Elsewhere in New York…

— Landlords’ arguments to stop Kingston from enacting rent stabilization will be heard Friday morning by the Appellate Division. Magda Cruz, a partner at Belkin Burden Goldman and former Rent Guidelines Board member, is representing the landlords. The Hudson Valley Property Owners Association sued in October 2022, claiming the Kingston City Council used flawed data to calculate a vacancy rate below 5 percent, allowing for rent stabilization under the landmark state law passed in 2019. A lower court rejected their claim, but agreed that Kingston couldn’t reduce rents retroactively. Both sides appealed.
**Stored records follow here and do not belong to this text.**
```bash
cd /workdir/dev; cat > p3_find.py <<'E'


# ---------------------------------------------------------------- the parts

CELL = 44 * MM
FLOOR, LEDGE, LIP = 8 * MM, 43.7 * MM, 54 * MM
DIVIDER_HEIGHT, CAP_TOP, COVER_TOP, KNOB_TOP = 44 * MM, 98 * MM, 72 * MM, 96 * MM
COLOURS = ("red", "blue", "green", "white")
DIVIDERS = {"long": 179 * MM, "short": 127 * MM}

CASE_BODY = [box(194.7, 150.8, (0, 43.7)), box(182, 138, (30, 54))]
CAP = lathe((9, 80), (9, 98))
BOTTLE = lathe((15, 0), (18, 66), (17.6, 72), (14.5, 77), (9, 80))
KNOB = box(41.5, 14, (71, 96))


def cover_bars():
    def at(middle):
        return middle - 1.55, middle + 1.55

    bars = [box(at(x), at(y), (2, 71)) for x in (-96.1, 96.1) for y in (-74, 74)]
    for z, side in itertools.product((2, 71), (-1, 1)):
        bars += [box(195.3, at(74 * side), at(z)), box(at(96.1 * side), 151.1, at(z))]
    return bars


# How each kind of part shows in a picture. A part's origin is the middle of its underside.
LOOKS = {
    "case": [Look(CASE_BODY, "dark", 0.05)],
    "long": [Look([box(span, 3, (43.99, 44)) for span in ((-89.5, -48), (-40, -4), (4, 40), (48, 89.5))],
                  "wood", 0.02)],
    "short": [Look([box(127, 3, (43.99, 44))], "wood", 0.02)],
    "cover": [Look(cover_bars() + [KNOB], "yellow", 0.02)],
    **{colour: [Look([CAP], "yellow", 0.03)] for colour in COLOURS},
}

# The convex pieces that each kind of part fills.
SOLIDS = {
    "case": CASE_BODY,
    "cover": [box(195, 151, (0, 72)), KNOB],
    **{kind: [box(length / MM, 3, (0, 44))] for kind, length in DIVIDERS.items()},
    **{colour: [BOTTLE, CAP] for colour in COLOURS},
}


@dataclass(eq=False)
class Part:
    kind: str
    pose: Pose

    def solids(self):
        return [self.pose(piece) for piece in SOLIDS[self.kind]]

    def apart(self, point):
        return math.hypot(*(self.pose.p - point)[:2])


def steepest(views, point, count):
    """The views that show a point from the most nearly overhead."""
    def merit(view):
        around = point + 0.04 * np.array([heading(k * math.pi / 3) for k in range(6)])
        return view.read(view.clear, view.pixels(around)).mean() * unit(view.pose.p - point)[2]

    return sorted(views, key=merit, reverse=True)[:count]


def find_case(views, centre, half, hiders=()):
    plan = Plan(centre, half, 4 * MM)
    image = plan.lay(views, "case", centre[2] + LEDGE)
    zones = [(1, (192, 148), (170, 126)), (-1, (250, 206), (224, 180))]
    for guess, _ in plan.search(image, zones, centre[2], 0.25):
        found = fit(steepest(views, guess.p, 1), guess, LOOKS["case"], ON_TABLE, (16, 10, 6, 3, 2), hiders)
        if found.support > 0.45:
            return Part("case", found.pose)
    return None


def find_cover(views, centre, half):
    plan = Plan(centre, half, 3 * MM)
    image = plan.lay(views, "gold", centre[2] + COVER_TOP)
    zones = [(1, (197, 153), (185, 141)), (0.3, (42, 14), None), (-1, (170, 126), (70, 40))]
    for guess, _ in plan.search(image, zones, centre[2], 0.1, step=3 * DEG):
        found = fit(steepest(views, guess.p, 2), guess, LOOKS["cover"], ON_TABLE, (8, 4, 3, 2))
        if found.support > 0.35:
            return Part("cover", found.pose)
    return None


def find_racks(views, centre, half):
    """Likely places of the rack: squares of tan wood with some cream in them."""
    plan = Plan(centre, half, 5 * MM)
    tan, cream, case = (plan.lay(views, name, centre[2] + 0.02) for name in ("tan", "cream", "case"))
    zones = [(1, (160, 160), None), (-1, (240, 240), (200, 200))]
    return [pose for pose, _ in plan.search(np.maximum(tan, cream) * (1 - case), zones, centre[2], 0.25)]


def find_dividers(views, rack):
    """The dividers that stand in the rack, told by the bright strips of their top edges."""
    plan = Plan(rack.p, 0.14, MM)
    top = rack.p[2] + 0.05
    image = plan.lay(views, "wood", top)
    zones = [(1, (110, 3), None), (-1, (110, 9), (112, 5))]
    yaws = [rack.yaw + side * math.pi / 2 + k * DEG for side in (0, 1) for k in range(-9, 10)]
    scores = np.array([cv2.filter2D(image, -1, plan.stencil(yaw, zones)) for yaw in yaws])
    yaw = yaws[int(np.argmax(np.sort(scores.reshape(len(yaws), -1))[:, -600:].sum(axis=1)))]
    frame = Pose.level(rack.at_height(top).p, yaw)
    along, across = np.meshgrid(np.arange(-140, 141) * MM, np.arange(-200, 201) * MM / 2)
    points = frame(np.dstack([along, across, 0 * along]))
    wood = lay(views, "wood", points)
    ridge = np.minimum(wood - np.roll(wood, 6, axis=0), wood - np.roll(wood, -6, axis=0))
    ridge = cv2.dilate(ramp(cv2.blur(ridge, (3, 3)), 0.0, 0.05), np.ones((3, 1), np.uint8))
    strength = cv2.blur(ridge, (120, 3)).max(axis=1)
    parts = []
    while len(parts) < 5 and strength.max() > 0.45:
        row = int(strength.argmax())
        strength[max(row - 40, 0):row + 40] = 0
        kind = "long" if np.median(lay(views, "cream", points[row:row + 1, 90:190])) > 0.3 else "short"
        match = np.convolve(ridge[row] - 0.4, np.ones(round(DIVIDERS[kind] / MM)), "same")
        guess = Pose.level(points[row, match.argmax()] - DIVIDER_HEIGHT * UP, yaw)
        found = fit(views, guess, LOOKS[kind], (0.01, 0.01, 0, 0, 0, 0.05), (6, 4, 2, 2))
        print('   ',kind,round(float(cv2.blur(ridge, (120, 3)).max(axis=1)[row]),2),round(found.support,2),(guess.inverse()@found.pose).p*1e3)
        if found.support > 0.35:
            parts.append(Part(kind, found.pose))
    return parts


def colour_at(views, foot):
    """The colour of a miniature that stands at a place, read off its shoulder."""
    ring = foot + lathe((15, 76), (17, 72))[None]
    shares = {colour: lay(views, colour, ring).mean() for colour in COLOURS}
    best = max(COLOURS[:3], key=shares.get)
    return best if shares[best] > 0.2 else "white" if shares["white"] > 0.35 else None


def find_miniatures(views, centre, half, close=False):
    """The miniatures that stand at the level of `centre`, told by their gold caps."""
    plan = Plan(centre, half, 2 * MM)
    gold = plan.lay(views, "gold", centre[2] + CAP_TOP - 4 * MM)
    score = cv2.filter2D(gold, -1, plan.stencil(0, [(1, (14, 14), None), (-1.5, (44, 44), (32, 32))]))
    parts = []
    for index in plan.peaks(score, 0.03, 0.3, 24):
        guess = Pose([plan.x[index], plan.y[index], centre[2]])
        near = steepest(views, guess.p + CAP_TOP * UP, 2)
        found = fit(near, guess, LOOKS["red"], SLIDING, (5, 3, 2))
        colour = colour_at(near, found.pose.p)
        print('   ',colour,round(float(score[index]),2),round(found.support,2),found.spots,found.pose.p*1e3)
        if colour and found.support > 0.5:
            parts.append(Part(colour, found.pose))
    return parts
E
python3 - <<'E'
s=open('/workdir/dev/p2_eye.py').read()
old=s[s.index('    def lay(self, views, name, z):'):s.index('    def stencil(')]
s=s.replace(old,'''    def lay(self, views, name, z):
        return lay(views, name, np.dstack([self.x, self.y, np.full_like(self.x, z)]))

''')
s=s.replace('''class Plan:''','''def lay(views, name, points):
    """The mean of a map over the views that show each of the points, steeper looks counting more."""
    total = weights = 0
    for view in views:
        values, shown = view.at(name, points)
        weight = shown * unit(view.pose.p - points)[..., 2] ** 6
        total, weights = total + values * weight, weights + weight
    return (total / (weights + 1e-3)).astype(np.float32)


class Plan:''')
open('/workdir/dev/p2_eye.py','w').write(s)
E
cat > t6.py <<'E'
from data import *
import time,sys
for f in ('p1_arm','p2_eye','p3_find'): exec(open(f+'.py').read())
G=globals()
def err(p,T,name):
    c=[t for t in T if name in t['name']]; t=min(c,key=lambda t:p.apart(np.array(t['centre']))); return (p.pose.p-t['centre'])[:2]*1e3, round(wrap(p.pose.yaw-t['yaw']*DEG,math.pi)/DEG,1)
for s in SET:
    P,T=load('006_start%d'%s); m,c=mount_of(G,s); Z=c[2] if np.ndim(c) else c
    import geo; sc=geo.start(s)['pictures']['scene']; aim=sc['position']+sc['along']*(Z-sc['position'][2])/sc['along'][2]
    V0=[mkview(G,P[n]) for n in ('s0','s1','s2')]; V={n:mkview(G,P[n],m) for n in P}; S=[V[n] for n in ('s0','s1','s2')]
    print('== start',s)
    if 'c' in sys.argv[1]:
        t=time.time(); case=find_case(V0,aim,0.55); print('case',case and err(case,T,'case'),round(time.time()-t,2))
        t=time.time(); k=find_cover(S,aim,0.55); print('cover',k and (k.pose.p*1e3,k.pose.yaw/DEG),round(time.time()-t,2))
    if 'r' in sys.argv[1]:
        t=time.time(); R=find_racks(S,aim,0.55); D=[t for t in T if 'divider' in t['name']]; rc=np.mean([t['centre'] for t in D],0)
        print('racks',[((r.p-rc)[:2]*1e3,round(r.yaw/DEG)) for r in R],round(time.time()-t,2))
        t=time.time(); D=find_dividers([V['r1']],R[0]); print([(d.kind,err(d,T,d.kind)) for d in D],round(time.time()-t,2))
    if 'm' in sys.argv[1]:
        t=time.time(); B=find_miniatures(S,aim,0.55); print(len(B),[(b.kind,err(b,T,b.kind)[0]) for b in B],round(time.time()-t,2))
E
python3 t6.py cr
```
— In what may prove to be a rookie mistake, the campaign of first-time congressional candidate Mazi Pilip called former Rep. Tom Suozzi “the godfather of the border crisis,” Newsday reported. Suozzi, who is Italian-American, immediately made the story about ethnic stereotyping. “Why would you call me the godfather?” he said. “Why would you use that particular expression?

— The Department of Buildings has fined more than 400 Lower Manhattan, Midtown and Upper West Side parking garage owners $1,000 apiece for missing the Jan. 1 deadline to file engineering inspection reports for their properties. The compliance rate for the 1,056 parking structures subject to the deadline was 62 percent, the agency said. The inspection requirement, which has later deadlines for other parts of the city, began two years ago — well before an April 2023 collapse that killed a garage employee and injured several others. The fine repeats monthly, with a separate $5,000 penalty at year-end.

Closing Time

Residential: The priciest residential closing Thursday was $6.5 million for a condo at 360 Furman Street, Brooklyn.

Commercial: The most expensive commercial closing of the day was $10 million for a 13-unit building at 2067 Broadway in the Lincoln Square neighborhood of Manhattan.

New to the Market: The priciest residence to hit the market Thursday was a condo at 49 Chambers Street in Tribeca asking $19.5 million. Douglas Elliman has the listing.

Breaking Ground: The largest new building filing of the day was for a 59,000-square-foot building for vehicle storage and repair at 151 Morgan Avenue, Brooklyn. Halsey McCormack & Helmer filed the permit application.